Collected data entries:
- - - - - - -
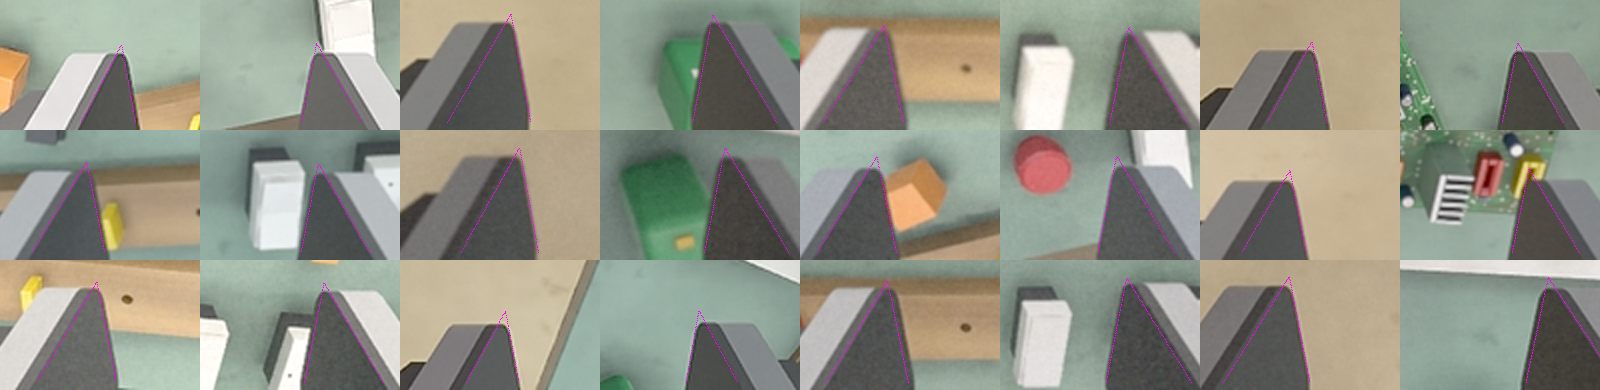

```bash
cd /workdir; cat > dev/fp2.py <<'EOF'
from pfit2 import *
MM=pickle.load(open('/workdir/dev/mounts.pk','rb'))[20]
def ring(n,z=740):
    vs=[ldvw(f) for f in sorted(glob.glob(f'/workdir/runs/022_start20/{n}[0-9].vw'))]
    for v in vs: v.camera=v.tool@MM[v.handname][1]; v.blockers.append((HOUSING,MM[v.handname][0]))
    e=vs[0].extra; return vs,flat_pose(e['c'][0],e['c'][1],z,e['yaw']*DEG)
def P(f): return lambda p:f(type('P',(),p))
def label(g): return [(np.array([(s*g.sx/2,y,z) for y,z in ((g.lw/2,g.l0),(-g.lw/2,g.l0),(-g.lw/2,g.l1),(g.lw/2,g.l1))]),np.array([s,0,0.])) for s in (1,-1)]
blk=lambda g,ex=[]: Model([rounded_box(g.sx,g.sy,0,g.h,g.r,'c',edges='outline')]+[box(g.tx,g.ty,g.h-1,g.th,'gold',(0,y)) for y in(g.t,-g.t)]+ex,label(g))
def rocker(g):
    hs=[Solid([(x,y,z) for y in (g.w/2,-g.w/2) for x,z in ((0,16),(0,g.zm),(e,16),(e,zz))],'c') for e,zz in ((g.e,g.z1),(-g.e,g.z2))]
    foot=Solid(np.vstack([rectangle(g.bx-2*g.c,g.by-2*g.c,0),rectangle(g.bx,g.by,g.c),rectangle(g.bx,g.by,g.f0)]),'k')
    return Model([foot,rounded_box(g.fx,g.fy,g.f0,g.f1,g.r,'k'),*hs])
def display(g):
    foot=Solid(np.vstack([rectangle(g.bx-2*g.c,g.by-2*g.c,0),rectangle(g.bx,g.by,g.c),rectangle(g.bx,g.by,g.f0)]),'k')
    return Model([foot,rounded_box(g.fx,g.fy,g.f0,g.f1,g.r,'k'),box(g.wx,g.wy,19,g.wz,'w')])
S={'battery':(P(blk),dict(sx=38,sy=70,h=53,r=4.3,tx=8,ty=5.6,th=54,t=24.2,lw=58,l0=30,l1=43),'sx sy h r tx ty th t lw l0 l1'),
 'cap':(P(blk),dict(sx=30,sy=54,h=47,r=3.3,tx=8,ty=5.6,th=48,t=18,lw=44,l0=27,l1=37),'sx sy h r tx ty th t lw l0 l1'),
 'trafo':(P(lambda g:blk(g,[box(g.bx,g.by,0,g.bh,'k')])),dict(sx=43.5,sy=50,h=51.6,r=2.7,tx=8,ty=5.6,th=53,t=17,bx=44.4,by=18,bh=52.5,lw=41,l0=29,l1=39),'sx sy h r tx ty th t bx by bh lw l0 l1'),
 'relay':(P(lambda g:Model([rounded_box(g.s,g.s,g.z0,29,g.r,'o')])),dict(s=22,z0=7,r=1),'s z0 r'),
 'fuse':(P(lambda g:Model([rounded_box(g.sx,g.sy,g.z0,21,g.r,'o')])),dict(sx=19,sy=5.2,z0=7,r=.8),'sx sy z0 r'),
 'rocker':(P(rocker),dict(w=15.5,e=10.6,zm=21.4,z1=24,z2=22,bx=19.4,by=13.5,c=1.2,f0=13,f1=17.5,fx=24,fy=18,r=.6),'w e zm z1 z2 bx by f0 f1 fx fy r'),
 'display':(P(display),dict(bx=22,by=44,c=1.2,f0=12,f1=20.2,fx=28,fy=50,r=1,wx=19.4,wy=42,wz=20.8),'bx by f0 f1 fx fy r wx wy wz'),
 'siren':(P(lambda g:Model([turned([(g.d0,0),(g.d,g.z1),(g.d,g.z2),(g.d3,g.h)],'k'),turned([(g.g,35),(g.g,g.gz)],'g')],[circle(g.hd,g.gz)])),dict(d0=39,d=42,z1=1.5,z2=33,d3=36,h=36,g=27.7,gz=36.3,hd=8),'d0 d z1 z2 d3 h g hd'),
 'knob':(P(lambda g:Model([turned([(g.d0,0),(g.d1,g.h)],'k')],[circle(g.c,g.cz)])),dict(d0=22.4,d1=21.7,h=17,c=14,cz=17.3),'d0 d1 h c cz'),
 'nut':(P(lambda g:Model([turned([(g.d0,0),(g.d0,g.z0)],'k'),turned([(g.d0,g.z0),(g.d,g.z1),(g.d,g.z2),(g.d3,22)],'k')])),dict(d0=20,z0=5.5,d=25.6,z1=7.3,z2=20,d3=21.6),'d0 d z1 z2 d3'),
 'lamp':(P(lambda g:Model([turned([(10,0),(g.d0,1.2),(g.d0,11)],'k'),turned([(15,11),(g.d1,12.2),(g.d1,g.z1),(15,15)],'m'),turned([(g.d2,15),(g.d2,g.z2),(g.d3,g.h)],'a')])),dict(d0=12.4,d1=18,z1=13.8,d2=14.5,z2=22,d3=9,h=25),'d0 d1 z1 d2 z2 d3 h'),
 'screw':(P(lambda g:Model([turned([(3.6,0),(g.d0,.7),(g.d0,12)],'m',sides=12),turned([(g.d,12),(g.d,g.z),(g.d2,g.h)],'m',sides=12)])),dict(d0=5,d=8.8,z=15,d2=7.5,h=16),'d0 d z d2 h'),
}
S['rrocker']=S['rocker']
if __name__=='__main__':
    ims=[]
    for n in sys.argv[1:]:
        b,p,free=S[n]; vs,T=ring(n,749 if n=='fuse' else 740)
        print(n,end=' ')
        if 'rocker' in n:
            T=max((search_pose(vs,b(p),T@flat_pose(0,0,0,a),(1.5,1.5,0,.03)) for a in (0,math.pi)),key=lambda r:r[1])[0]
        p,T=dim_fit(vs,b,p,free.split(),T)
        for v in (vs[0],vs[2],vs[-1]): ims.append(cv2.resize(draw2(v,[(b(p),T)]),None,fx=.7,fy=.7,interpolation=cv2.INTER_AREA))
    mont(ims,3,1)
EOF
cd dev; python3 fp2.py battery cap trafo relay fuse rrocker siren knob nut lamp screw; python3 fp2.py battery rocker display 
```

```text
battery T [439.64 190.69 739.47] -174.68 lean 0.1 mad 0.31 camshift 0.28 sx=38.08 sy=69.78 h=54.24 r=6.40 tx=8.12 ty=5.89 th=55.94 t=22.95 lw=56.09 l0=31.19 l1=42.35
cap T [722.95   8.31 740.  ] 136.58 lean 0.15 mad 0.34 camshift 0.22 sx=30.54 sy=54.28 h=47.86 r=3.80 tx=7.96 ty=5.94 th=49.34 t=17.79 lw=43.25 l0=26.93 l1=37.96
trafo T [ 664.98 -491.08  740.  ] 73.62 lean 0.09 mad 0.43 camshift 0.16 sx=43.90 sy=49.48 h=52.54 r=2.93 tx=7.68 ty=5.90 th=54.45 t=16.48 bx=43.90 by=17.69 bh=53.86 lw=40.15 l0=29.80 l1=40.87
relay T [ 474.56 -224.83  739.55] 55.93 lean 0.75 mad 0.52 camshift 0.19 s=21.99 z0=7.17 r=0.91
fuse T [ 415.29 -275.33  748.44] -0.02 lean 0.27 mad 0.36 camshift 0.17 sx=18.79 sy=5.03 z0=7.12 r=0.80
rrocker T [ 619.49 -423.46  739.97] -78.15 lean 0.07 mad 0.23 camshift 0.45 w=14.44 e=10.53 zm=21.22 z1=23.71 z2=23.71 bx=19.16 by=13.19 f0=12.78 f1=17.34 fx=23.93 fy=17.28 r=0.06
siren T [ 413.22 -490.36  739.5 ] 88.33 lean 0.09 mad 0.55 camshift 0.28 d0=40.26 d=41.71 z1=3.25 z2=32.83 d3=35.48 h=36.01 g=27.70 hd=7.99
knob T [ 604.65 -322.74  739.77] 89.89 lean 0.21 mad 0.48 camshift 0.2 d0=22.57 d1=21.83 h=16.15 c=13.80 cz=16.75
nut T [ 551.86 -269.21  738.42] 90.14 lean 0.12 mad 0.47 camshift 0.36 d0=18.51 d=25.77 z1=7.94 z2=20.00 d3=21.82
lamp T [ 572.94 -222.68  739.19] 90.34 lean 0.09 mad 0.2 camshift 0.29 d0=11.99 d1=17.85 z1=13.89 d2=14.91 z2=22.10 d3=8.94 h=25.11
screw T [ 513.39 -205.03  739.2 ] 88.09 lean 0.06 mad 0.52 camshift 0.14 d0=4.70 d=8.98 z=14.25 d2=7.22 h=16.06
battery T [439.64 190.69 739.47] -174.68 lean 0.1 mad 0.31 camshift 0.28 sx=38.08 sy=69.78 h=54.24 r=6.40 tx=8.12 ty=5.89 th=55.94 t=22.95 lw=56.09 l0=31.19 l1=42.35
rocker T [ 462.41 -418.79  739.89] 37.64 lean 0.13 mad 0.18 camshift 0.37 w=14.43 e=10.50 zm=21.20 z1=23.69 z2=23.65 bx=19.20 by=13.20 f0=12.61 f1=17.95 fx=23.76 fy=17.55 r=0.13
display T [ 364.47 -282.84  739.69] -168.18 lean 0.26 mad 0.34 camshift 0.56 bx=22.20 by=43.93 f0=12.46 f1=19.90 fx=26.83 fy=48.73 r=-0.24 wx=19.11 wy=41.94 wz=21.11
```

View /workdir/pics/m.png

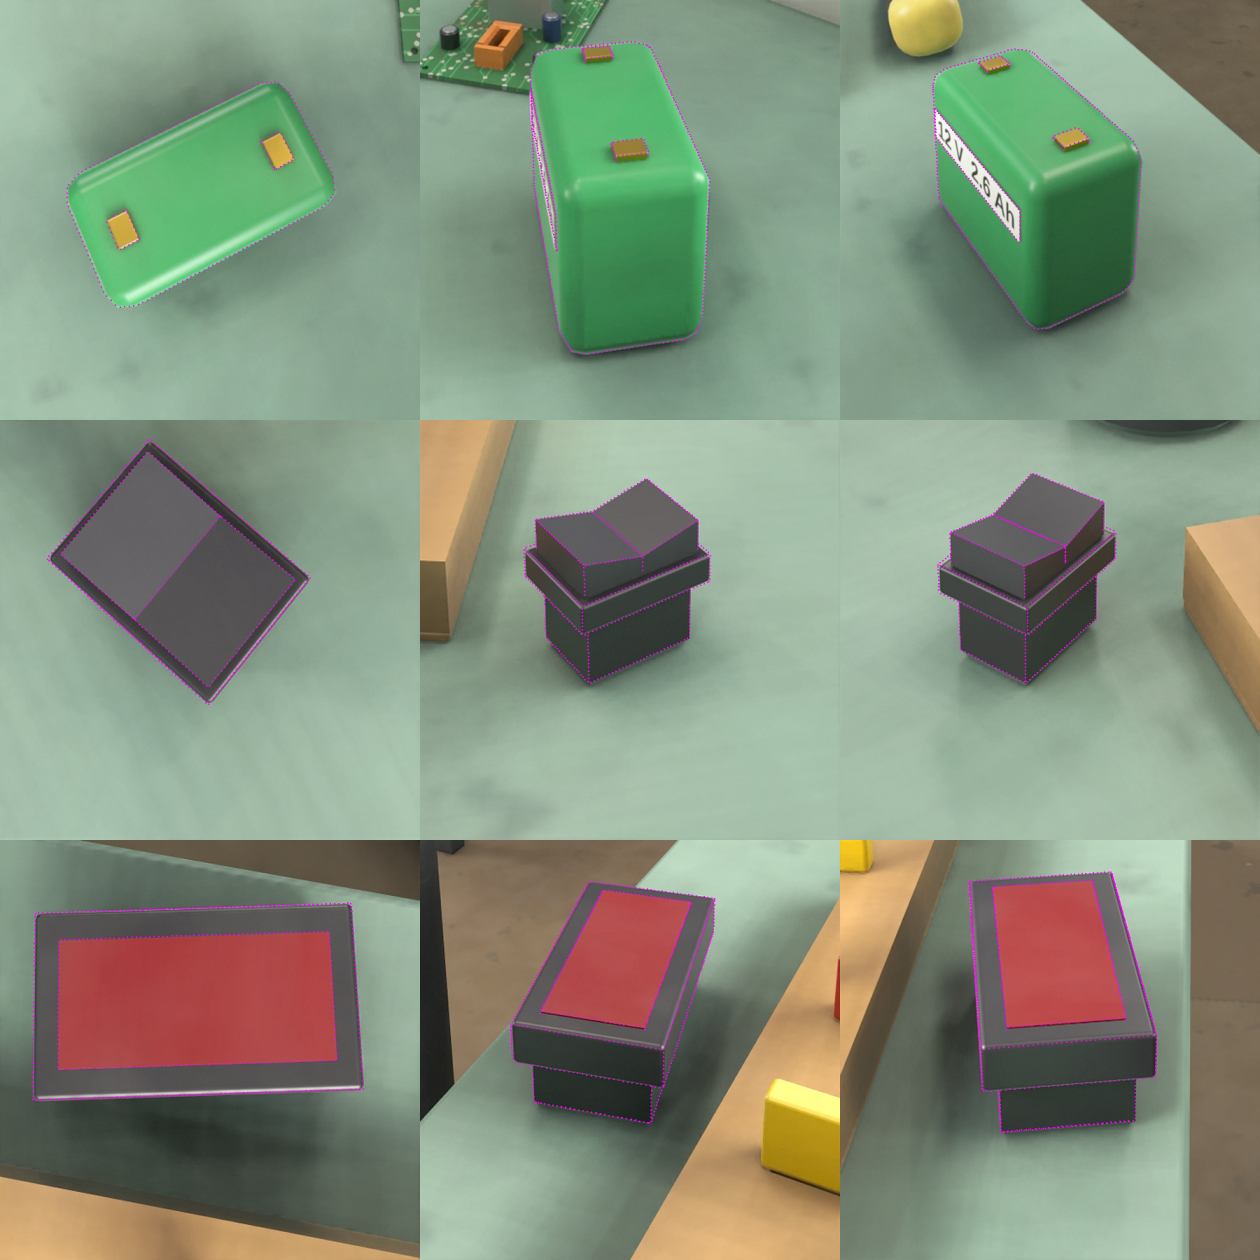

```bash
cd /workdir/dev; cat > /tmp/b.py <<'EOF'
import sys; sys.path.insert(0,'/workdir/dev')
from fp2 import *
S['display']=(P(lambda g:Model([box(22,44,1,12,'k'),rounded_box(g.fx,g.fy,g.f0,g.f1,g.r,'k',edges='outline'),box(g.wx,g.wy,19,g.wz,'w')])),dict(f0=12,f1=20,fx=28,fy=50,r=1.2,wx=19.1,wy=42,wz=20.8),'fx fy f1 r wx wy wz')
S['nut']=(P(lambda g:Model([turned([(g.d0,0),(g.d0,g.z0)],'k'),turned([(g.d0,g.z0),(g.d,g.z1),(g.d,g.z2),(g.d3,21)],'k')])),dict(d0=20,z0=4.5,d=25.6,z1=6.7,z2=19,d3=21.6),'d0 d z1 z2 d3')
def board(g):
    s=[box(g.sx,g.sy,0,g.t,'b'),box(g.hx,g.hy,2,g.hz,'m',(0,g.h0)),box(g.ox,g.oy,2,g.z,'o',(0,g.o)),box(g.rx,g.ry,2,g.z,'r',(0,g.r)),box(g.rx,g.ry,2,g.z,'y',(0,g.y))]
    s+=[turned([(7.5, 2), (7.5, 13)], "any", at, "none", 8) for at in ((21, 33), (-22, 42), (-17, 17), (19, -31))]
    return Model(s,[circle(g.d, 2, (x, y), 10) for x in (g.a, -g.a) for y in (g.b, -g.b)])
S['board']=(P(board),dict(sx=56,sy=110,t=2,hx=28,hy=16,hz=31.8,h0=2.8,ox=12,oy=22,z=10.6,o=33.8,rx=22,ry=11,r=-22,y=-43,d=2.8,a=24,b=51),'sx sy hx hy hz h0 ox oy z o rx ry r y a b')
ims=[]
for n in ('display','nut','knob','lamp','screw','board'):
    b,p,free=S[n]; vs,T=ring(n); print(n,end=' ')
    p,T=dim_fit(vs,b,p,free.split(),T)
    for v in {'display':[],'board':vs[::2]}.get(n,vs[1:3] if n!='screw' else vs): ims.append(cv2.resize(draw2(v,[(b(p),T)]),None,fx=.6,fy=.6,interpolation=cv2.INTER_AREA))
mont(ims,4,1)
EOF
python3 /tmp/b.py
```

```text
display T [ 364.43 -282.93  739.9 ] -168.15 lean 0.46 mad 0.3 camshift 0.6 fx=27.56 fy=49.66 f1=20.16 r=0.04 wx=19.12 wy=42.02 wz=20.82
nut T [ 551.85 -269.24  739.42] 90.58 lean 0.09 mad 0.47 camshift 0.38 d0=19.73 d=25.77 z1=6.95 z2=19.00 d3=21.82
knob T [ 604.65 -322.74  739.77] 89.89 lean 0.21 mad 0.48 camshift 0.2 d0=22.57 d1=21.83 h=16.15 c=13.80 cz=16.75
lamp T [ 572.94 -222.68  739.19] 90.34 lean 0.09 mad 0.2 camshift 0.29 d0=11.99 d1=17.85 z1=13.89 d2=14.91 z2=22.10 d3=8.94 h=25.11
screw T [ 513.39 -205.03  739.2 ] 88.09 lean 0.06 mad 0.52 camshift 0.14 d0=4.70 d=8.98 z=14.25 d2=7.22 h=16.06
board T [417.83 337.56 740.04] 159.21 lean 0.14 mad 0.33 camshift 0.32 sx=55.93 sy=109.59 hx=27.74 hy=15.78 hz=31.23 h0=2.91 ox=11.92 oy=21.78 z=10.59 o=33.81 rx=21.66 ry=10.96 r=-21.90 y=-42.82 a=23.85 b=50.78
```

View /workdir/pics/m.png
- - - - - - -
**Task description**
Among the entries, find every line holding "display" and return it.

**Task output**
def display(g):
 'display':(P(display),dict(bx=22,by=44,c=1.2,f0=12,f1=20.2,fx=28,fy=50,r=1,wx=19.4,wy=42,wz=20.8),'bx by f0 f1 fx fy r wx wy wz'),
cd dev; python3 fp2.py battery cap trafo relay fuse rrocker siren knob nut lamp screw; python3 fp2.py battery rocker display 
display T [ 364.47 -282.84  739.69] -168.18 lean 0.26 mad 0.34 camshift 0.56 bx=22.20 by=43.93 f0=12.46 f1=19.90 fx=26.83 fy=48.73 r=-0.24 wx=19.11 wy=41.94 wz=21.11
S['display']=(P(lambda g:Model([box(22,44,1,12,'k'),rounded_box(g.fx,g.fy,g.f0,g.f1,g.r,'k',edges='outline'),box(g.wx,g.wy,19,g.wz,'w')])),dict(f0=12,f1=20,fx=28,fy=50,r=1.2,wx=19.1,wy=42,wz=20.8),'fx fy f1 r wx wy wz')
for n in ('display','nut','knob','lamp','screw','board'):
    for v in {'display':[],'board':vs[::2]}.get(n,vs[1:3] if n!='screw' else vs): ims.append(cv2.resize(draw2(v,[(b(p),T)]),None,fx=.6,fy=.6,interpolation=cv2.INTER_AREA))
display T [ 364.43 -282.93  739.9 ] -168.15 lean 0.46 mad 0.3 camshift 0.6 fx=27.56 fy=49.66 f1=20.16 r=0.04 wx=19.12 wy=42.02 wz=20.82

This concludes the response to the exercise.